The questions that pharmaceutical leaders should be asking today are not comfortable ones:

• If a prompt determines how GMP data is analyzed or how a batch release decision is supported, is that prompt being governed as the regulatory artifact it functionally is?
• If an AI model version changes and the output of a quality or laboratory tool changes with it, where is the change control?
• When we encourage our teams to build tools through vibe coding, are we also ensuring they understand what “fit for use” means in a GxP environment?
• Are we building quality into AI-assisted processes, or are we simply inspecting outputs and hoping for the best?
• Would Deming recognize what we are doing as “building quality in,” or would he see the same inspection-dependent thinking he spent his career fighting?

The quality pioneers solved this kind of problem before. They taught us that quality is not a phase, not a department, and not a final check. It is a discipline that must be present from the first design decision to the last record produced. QbD proved it could work in drug manufacturing.⁸ The same intellectual rigor must now be extended to the software tools we build to support our regulated operations.

Generative AI changes the tools. It does not change the quality principles.

The pharmaceutical organizations that recognize this early and build quality into AI-assisted development before regulators require it will lead the next generation of innovation in our industry. The ones that do not will discover the lesson through 483 observations, failed submissions, and compromised data that could have been prevented.

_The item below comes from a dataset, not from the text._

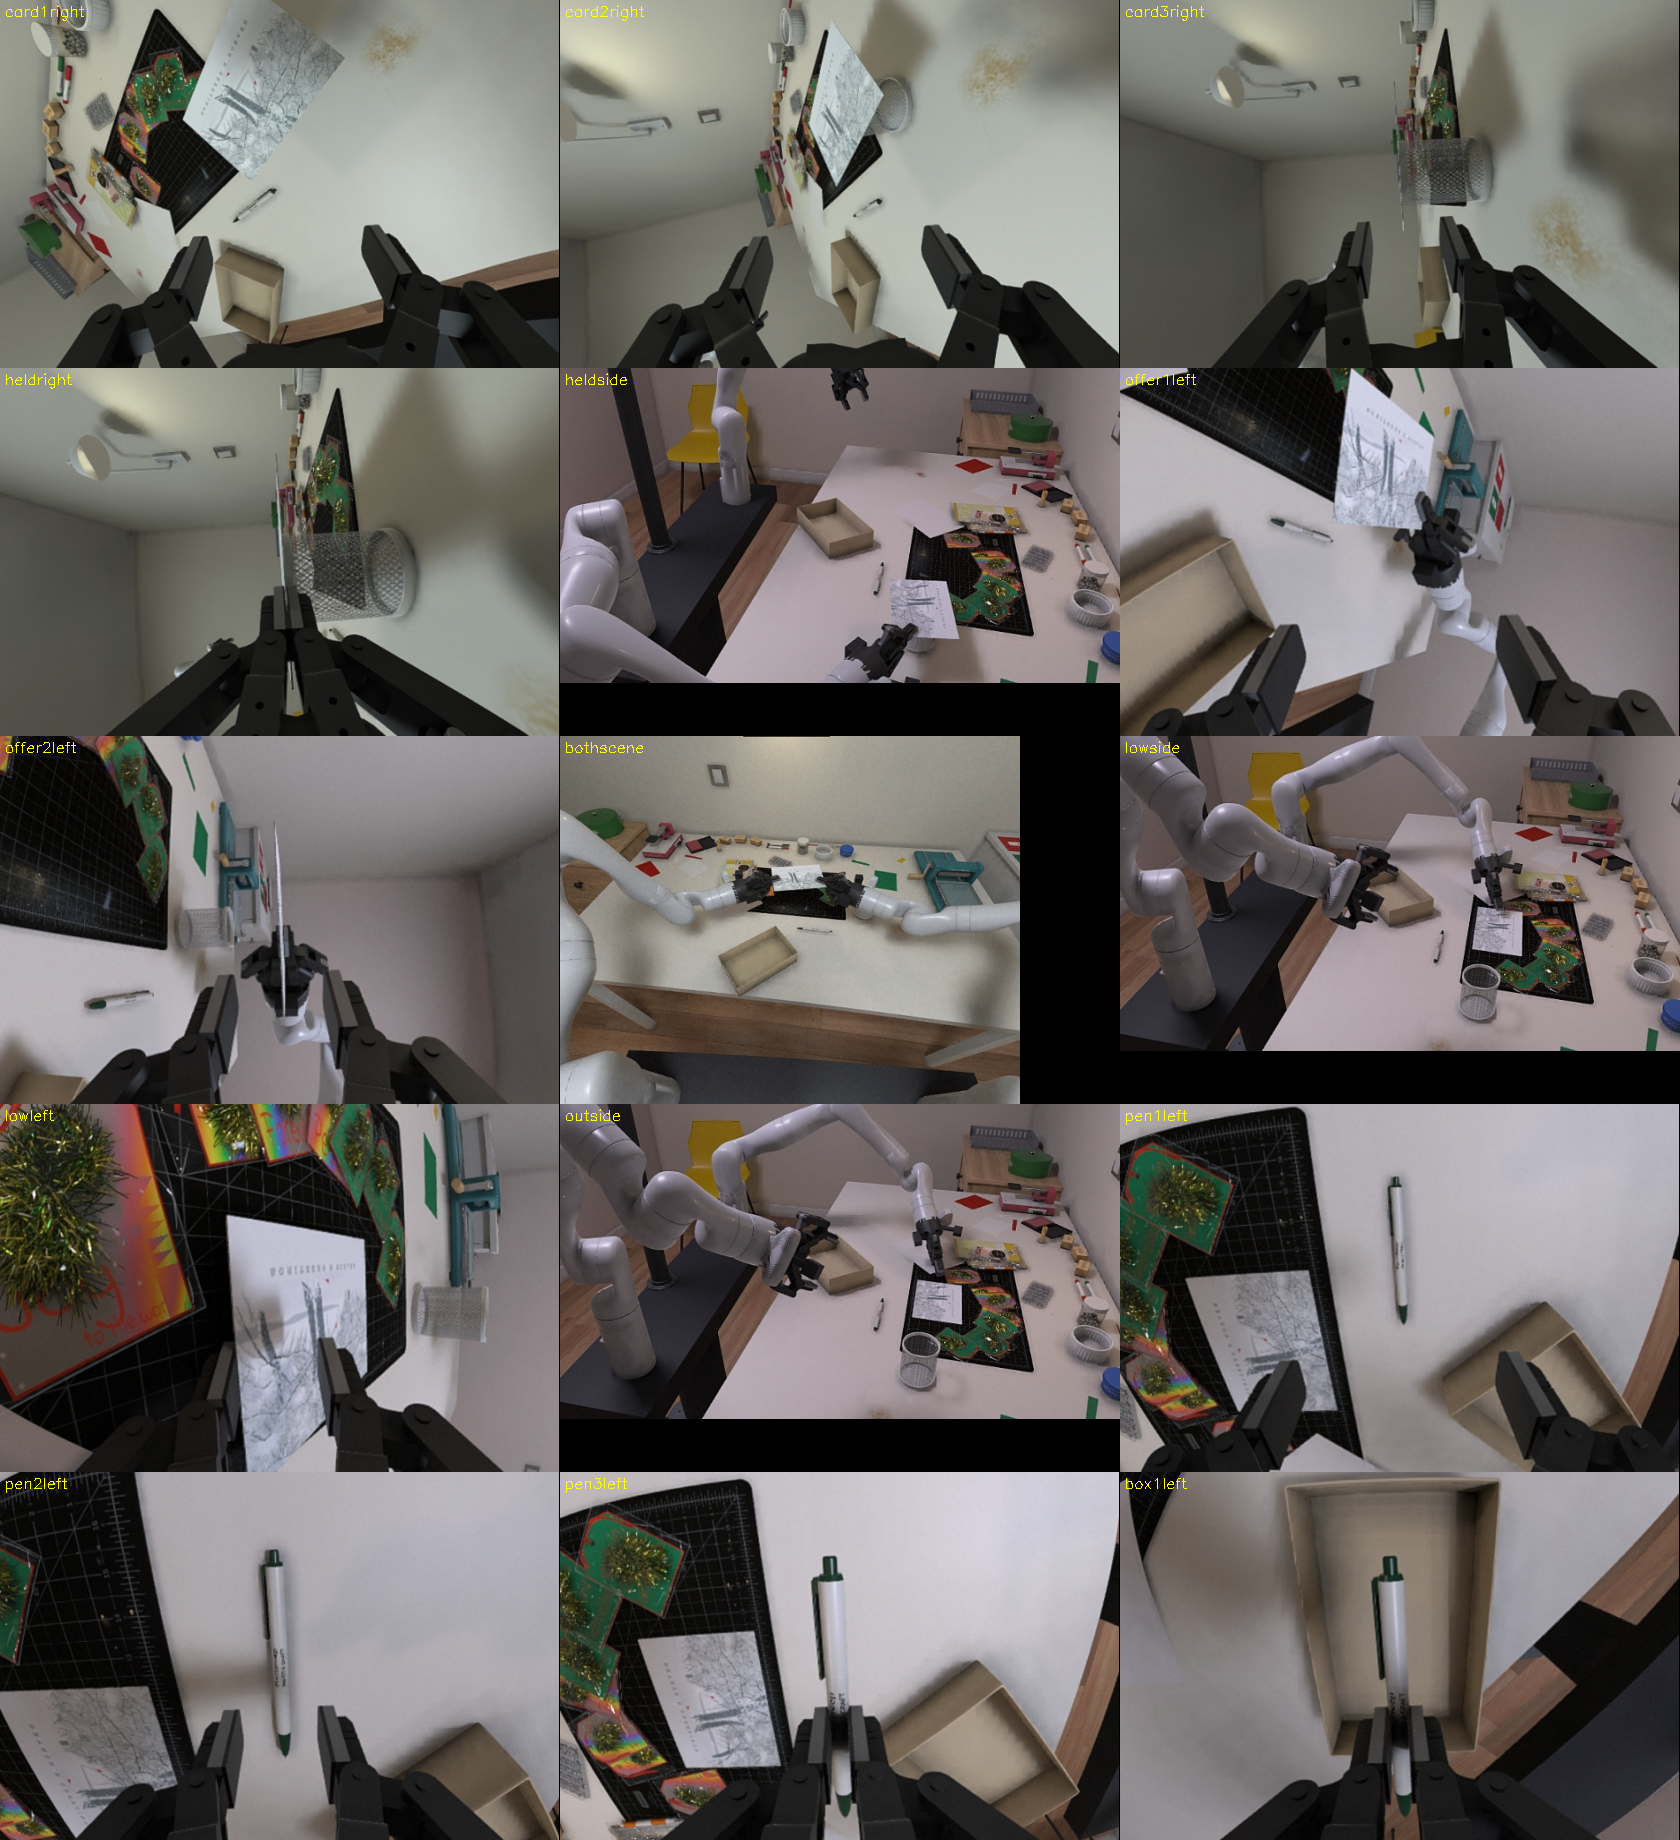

Generative AI can write the code, but it cannot generate accountability. It cannot generate quality. That responsibility remains, as it always has, with us.

References

1. FDA — Considerations for the Use of Artificial Intelligence to Support Regulatory Decision-Making for Drug and Biological Products (Draft Guidance, January 2025). https://www.fda.gov/regulatory-information/search-fda-guidance-documents/considerations-use-artificial-intelligence-support-regulatory-decision-making-drug-and-biological
2. Crosby, Philip B. Quality Is Free: The Art of Making Quality Certain. McGraw-Hill, 1979.
3. Juran, Joseph M., and A. Blanton Godfrey, editors. Juran’s Quality Handbook. 5th ed., McGraw-Hill, 1999.
4. International Organization for Standardization. ISO 9000:2015: Quality Management Systems — Fundamentals and Vocabulary. 4th ed., 2015. https://www.iso.org/standard/45481.html
5. FDA — Computer Software Assurance for Production and Quality System Software (Final Guidance, September 24, 2025). https://www.fda.gov/regulatory-information/search-fda-guidance-documents/computer-software-assurance-production-and-quality-system-software
6. FDA — Data Integrity and Compliance With Drug CGMP: Questions and Answers (Final Guidance, December 13, 2018). https://www.fda.gov/regulatory-information/search-fda-guidance-documents/data-integrity-and-compliance-drug-cgmp-questions-and-answers
7. eCFR — 21 CFR Part 11: Electronic Records; Electronic Signatures. https://www.ecfr.gov/current/title-21/chapter-I/subchapter-A/part-11
8. ICH Q8(R2) — Pharmaceutical Development. International Council for Harmonisation, 2009.

Transparency Statement

This article was developed with the assistance of AI tools for research and drafting. The author has reviewed, edited, and takes full responsibility for all content.

Regulatory and Compliance Disclaimer

This article is provided for informational and educational purposes only and does not constitute regulatory guidance, legal advice, or an official interpretation of applicable laws, regulations, or guidance documents. Organizations remain solely responsible for determining regulatory applicability and compliance.

About the Author:

Ricardo Torres-Rivera, PMP, is the CEO and president of Xevalics Consulting, LLC, a Minneapolis-based firm specializing in computer systems validation (CSV), computer software assurance (CSA), data integrity, GLP compliance, and project management for regulated life sciences organizations. He chairs the SQA CVIC Steering Committee and the CVIC AI Subcommittee and is a recognized speaker and instructor in the quality and compliance community.